Denn Flüssigkeitsmangel schwächt den Kreislauf und damit die Versorgung der Organe. Außerdem droht eine Erkältung, wenn die Schleimhäute antrocknen und dann Viren und Bakterien nicht mehr so gut abwehren können.

Die Haut maßvoll kühlen

Eine eiskalte Dusche bringt keine nachhaltige Abkühlung, denn sie treibt den Kreislauf und damit die Wärmeproduktion an.
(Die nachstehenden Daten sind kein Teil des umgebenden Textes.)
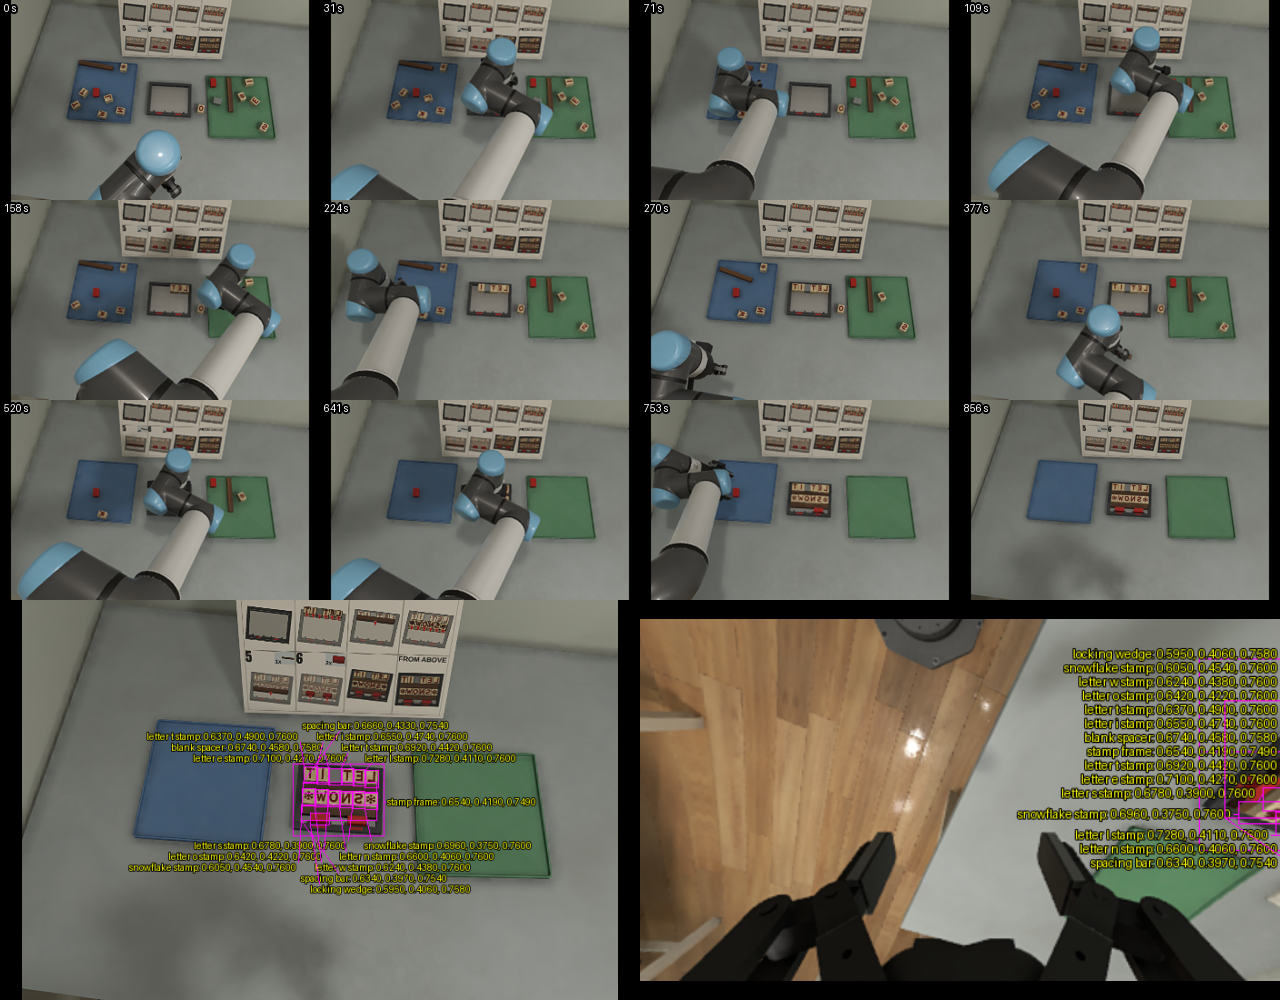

Wirkungsvoller ist das maßvolle Kühlen einzelner Körperteile, das den Organismus nicht irritiert. „Dazu kann man beispielsweise immer mal wieder kaltes Wasser über die Hände und Handgelenke laufen lassen“, so BGW-Expertin Schedlbauer. „Das lässt sich auch im Arbeitsalltag einrichten.“

Luftige Kleidung tragen

Enge Kleidung, womöglich aus Kunstfasern, staut die Körperwärme auf. Besser ist bei heißem Wetter eine lockere Garderobe aus Baumwolle oder Leinen. Sie lässt Luft an die Haut und nimmt überschüssigen Schweiß auf.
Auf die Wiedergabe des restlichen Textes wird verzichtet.